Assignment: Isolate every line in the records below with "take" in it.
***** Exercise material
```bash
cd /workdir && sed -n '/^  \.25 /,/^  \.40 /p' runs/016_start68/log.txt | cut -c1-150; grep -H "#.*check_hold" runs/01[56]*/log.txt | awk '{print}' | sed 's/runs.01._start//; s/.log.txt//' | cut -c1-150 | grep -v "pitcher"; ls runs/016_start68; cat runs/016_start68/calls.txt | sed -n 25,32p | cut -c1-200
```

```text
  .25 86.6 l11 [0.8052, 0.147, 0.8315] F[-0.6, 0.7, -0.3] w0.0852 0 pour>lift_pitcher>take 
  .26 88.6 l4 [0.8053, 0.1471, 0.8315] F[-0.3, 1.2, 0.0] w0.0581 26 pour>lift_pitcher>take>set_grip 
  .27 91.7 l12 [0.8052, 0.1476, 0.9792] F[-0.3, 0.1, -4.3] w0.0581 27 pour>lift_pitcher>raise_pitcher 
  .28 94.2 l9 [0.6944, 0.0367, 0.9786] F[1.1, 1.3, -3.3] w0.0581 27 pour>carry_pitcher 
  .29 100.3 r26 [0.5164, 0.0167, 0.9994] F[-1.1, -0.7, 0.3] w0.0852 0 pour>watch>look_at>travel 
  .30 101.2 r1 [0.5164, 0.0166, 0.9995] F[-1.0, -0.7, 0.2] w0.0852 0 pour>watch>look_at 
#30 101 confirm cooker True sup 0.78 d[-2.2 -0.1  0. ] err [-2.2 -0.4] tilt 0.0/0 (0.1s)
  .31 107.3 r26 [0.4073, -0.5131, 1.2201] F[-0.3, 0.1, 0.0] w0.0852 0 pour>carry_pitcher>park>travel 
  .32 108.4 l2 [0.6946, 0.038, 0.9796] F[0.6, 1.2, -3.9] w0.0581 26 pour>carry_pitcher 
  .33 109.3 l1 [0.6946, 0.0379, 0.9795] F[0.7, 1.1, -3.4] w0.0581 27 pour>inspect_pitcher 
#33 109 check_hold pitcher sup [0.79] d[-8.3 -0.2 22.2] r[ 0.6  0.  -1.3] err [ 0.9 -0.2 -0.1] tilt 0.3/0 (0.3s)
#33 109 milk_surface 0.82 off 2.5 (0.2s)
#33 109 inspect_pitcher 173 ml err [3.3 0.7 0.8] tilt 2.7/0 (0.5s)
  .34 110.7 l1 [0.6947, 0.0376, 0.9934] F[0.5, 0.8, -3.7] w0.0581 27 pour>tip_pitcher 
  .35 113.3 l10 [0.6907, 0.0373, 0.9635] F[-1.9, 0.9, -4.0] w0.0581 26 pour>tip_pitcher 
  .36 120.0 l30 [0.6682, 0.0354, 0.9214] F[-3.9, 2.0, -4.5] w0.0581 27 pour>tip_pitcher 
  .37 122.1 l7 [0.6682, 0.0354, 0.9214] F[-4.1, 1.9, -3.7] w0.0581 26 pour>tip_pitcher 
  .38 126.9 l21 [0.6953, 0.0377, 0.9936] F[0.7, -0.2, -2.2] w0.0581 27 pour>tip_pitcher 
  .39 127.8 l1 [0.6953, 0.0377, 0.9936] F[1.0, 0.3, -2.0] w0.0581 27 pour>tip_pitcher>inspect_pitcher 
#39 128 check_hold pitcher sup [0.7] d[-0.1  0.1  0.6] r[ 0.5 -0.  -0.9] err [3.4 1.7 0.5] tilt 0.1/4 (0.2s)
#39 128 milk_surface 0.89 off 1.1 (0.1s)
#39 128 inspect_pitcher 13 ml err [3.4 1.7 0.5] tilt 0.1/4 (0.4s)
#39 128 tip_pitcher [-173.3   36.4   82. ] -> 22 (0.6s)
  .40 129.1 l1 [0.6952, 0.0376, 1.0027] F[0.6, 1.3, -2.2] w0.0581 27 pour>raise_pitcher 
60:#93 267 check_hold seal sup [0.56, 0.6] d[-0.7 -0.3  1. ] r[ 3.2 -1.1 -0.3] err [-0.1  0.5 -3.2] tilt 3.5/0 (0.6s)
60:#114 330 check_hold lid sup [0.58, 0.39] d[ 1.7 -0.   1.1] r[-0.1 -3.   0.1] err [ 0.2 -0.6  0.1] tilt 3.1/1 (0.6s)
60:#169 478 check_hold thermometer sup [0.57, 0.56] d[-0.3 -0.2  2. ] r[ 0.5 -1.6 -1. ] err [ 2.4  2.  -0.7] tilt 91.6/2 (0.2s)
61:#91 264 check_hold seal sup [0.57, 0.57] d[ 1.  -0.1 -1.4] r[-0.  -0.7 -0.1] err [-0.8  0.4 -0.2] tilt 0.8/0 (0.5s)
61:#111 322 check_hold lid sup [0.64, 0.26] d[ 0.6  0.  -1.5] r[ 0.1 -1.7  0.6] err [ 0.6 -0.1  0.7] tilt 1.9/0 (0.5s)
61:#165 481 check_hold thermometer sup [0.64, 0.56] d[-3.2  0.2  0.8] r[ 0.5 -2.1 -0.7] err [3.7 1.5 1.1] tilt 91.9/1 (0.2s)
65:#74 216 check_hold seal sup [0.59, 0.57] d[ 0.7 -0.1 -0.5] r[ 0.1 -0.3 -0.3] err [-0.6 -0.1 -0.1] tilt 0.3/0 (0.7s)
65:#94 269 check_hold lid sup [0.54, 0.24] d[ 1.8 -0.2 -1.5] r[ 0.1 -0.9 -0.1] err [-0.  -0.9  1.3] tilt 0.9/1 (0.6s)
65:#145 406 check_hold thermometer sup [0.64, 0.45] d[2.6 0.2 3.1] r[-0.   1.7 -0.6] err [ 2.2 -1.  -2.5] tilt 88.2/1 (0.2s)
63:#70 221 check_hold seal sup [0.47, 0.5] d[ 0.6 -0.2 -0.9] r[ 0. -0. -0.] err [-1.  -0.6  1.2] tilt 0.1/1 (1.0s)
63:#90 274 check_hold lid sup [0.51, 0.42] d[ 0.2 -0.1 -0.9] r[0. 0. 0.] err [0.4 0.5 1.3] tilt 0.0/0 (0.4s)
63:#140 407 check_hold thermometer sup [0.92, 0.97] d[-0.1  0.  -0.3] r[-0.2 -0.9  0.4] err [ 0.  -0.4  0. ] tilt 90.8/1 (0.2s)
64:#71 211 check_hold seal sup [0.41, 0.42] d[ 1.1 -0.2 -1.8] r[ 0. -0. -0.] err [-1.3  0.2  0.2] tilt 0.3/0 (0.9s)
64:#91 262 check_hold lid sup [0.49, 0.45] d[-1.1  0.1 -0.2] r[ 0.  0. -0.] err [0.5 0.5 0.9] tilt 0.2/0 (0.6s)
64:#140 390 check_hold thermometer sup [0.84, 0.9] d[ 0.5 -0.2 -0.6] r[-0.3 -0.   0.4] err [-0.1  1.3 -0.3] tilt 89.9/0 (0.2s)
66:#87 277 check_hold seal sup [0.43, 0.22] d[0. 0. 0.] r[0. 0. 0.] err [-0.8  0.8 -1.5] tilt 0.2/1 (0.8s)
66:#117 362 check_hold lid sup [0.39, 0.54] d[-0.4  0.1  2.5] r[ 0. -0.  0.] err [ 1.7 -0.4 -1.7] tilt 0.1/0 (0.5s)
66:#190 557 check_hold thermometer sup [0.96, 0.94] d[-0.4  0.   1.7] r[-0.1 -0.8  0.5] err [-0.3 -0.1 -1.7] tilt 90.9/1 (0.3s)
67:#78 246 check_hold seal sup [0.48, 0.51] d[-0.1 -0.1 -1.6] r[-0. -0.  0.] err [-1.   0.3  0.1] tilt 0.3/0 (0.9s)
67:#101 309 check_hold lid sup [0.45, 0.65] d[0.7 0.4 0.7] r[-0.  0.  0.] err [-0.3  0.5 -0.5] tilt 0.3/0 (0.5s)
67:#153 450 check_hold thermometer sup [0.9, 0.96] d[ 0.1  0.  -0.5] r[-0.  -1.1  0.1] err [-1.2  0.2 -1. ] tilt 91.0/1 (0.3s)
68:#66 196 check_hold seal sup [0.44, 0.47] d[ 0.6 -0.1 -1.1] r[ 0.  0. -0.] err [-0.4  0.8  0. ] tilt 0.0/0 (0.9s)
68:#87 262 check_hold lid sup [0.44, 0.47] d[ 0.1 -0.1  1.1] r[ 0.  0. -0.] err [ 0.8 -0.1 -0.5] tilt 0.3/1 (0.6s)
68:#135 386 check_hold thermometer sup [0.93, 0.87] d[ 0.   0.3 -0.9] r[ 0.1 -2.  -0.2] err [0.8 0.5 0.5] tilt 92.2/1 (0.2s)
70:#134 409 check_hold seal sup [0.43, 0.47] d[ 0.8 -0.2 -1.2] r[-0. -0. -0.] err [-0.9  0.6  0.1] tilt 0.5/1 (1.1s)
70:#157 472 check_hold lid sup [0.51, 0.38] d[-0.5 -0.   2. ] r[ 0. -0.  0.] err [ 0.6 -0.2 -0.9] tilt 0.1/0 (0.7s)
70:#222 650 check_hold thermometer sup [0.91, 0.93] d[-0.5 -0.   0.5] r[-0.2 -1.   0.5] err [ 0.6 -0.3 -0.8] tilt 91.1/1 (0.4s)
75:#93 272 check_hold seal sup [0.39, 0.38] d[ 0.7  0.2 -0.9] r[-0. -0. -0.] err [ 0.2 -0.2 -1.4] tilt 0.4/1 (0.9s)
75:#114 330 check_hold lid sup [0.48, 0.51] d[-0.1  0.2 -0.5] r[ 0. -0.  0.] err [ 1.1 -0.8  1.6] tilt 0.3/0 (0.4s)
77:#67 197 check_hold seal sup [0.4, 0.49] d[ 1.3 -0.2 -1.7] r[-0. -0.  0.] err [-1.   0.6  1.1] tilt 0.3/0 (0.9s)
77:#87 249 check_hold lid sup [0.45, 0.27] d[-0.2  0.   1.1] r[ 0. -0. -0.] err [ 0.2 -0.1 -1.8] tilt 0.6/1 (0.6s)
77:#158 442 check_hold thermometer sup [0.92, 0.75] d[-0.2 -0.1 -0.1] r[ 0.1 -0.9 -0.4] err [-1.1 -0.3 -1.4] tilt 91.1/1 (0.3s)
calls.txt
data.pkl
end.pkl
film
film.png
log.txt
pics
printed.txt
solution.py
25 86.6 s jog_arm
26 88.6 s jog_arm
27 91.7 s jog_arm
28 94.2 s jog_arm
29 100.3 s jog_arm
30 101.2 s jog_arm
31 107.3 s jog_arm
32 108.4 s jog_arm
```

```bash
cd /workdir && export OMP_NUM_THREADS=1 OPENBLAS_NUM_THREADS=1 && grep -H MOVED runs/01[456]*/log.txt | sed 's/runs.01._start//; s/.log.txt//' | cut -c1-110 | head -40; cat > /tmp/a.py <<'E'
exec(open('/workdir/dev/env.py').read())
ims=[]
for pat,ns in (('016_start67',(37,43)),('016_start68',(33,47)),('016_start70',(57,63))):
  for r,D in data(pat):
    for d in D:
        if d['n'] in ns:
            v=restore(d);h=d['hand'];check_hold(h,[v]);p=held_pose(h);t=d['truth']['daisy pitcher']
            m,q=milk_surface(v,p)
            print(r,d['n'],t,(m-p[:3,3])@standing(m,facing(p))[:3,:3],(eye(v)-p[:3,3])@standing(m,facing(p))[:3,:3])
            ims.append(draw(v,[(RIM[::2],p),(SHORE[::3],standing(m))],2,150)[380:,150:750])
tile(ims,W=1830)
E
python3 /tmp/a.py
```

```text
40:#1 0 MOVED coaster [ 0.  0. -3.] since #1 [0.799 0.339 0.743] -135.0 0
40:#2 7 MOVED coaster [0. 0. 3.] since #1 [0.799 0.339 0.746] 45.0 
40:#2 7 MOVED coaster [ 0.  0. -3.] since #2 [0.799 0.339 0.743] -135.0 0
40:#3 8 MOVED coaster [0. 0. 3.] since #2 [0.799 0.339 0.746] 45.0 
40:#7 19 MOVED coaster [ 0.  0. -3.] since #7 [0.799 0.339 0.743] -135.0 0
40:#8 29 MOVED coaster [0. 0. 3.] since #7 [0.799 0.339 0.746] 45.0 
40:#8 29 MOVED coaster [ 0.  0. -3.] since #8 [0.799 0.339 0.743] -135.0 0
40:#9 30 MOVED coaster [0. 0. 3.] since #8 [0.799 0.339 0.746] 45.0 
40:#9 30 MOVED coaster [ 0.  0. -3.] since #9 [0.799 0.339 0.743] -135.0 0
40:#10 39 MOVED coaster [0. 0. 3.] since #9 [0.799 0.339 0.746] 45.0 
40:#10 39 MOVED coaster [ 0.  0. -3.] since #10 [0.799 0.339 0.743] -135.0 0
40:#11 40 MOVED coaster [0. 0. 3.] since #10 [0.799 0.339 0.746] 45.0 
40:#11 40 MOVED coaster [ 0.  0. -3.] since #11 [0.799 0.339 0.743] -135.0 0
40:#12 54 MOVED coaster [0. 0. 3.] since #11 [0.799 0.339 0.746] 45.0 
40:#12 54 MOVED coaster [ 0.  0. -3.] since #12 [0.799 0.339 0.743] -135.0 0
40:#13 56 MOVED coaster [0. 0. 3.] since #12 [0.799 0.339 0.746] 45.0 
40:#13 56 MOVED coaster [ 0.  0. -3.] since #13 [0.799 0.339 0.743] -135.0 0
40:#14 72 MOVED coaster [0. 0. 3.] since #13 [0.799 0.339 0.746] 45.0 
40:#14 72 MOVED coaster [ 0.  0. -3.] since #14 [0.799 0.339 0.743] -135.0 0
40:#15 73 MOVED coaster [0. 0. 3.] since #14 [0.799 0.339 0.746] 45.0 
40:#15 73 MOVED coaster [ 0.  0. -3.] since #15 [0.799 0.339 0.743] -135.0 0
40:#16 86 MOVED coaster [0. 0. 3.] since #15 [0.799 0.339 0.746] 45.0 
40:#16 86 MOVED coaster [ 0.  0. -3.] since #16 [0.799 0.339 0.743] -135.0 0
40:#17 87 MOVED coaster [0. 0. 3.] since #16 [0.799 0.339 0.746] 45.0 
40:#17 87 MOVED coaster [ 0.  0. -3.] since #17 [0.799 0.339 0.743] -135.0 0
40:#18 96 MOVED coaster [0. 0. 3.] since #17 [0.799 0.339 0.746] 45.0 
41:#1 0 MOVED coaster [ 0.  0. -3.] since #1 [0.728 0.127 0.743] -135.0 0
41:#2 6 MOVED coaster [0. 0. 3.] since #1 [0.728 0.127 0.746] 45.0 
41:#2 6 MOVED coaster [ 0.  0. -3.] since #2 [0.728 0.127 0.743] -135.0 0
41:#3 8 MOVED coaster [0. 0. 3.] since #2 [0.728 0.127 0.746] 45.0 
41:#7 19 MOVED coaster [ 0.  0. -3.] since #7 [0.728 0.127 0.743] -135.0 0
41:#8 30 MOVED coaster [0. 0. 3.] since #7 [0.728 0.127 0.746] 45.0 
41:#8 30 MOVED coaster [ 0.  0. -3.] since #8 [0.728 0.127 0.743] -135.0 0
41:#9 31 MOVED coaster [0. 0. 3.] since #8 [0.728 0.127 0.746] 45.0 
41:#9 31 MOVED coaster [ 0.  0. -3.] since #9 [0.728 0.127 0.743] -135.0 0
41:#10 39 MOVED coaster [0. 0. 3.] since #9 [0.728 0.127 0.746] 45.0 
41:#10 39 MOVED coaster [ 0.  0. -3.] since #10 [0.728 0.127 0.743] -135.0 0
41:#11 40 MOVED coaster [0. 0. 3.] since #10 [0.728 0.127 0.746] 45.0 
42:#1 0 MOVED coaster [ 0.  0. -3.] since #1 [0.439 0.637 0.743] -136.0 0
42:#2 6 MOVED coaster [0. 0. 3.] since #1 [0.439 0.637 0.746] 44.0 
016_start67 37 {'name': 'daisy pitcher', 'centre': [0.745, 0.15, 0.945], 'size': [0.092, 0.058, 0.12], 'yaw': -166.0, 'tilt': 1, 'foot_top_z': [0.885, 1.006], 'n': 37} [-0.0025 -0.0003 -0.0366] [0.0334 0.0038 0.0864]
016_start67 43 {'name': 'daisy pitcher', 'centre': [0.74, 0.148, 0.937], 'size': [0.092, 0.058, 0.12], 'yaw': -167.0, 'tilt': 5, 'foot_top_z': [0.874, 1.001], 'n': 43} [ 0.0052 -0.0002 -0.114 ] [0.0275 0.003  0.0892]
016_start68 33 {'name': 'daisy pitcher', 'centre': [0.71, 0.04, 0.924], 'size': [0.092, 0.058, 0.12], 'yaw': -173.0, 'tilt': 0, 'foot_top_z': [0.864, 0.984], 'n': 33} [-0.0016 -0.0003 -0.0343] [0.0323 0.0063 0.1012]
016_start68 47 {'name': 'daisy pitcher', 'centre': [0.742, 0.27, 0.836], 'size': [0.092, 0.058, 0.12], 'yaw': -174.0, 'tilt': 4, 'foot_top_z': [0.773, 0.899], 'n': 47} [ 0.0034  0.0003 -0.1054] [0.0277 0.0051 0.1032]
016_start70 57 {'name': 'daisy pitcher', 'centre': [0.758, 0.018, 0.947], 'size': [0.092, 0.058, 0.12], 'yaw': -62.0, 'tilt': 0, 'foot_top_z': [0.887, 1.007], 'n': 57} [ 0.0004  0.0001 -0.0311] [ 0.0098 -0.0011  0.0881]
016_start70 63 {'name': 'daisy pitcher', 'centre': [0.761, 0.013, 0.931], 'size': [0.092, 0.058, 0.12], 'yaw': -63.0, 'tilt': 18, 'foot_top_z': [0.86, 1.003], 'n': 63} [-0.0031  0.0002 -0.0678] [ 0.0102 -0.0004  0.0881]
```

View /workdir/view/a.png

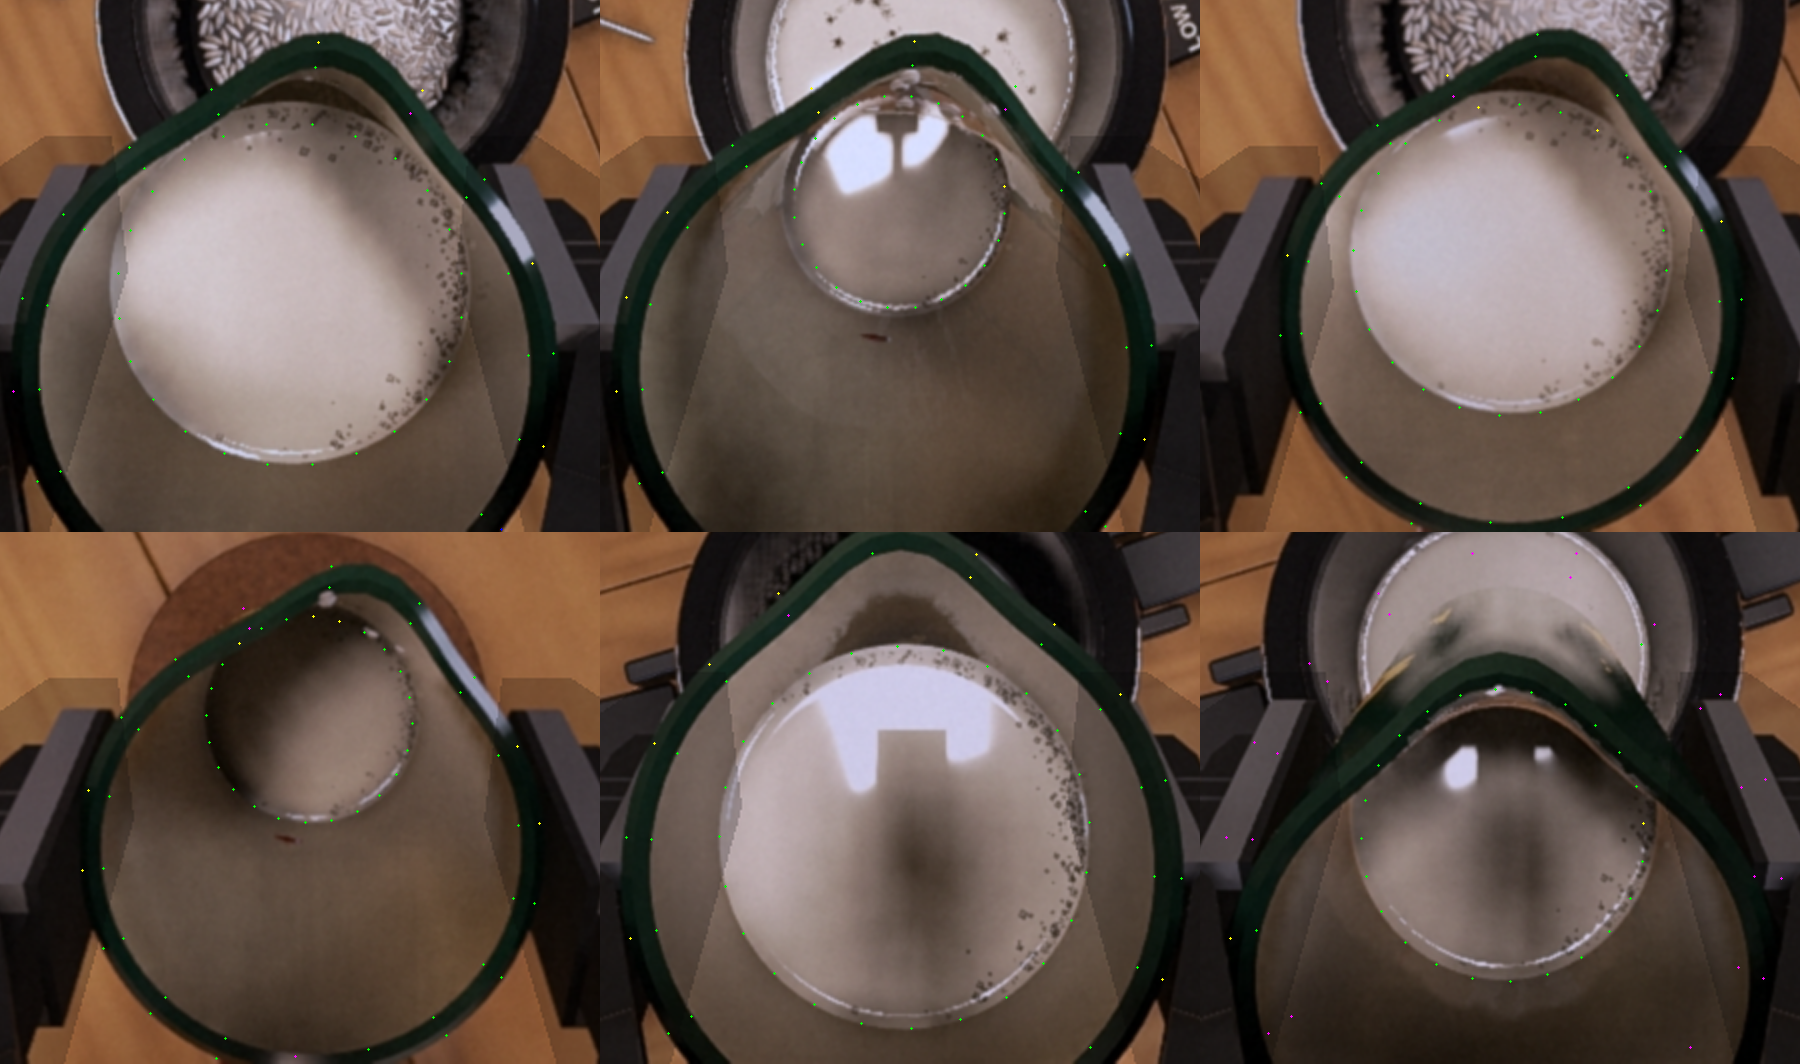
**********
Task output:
  .25 86.6 l11 [0.8052, 0.147, 0.8315] F[-0.6, 0.7, -0.3] w0.0852 0 pour>lift_pitcher>take 
  .26 88.6 l4 [0.8053, 0.1471, 0.8315] F[-0.3, 1.2, 0.0] w0.0581 26 pour>lift_pitcher>take>set_grip 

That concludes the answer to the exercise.